Daniel Karrenberg (born 1959, in Düsseldorf) is a German computer scientist and one of Europe's Internet pioneers who lives in the Netherlands.

== Biography ==
From 1981 to 1987, Karrenberg was a scientific assistant and network administrator at TU Dortmund. In 1982, he helped set up EUnet, the first European Internet service provider.

From 1987 to 1992, Karrenberg worked at the Centrum Wiskunde & Informatica (CWI) in Amsterdam, where he helped to build the central European structured cabling with links to the American NSFNET.

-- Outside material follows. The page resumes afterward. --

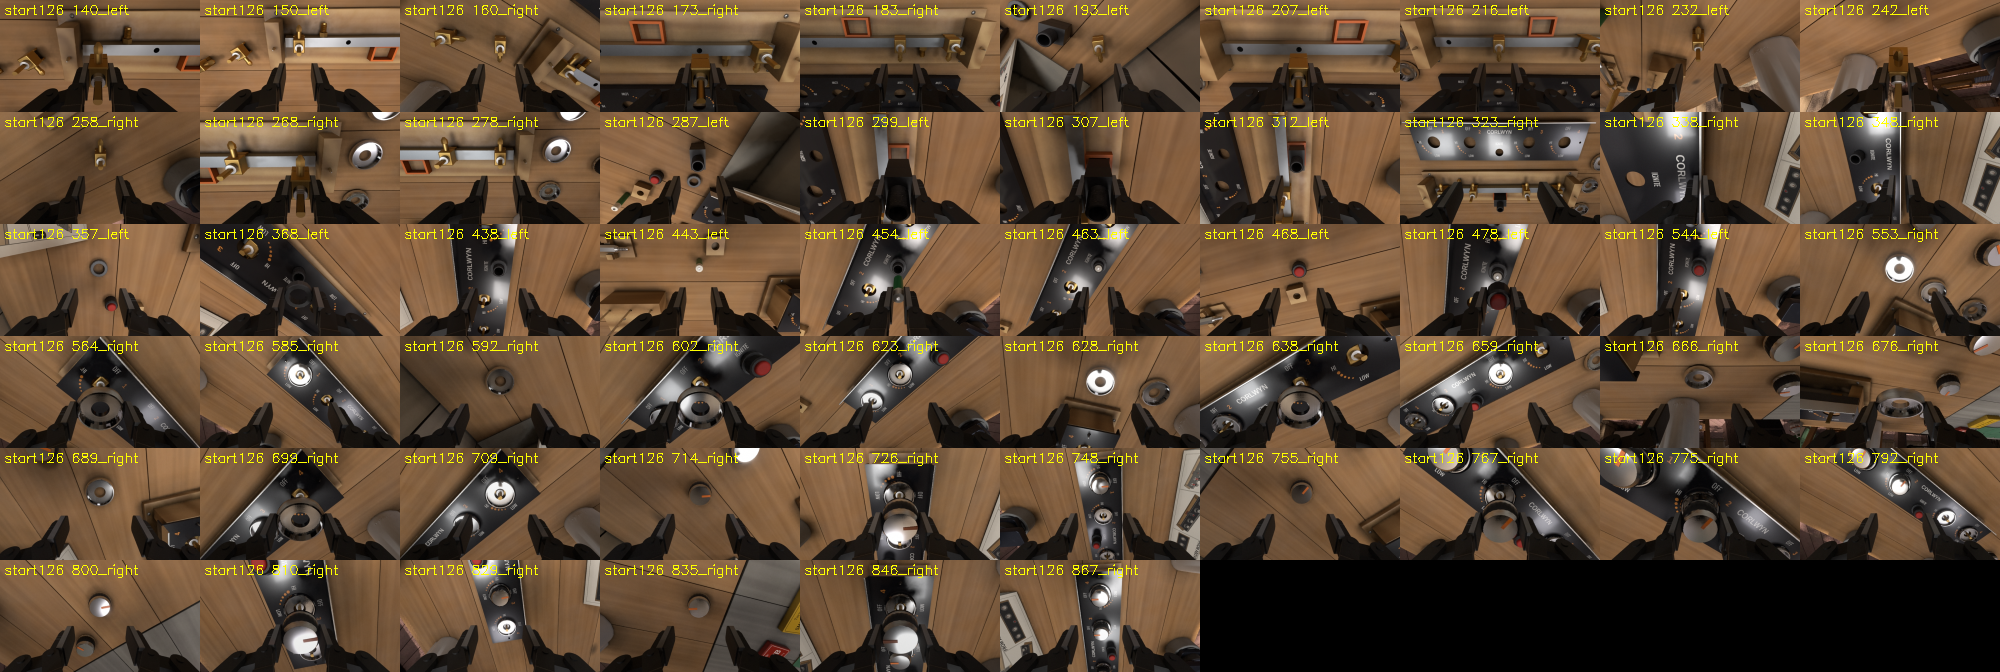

In 1989, Karrenberg was one of the founders of RIPE, the platform for cooperation between European internet providers. In 1992, he was instrumental in founding the world's first Regional Internet Registry, the RIPE NCC, responsible for Europe, the Middle East and parts of Africa and Central Asia, which he headed until 1999.

From 2000, Karrenberg was the lead scientist at RIPE NCC, leading operational activities in numerous projects including RIPE Routing Information Service (RIS), RIPE Test Traffic Measurements (TTM), DNS Monitoring Service (DNSMON), and Name Server Daemon (NSD).

From 2005 to 2011, Karrenberg was a member of the Board of Trustees of the Internet Society, of which he chaired for three years.

== Awards ==
In 2001, Karrenberg received the Jonathan B. Postel Service Award for Two Decades Of Extraordinary Dedication To The Development Of Networking In Europe And Around The World. In 2012, he was inducted into the Internet Hall of Fame in the Global Connectors category.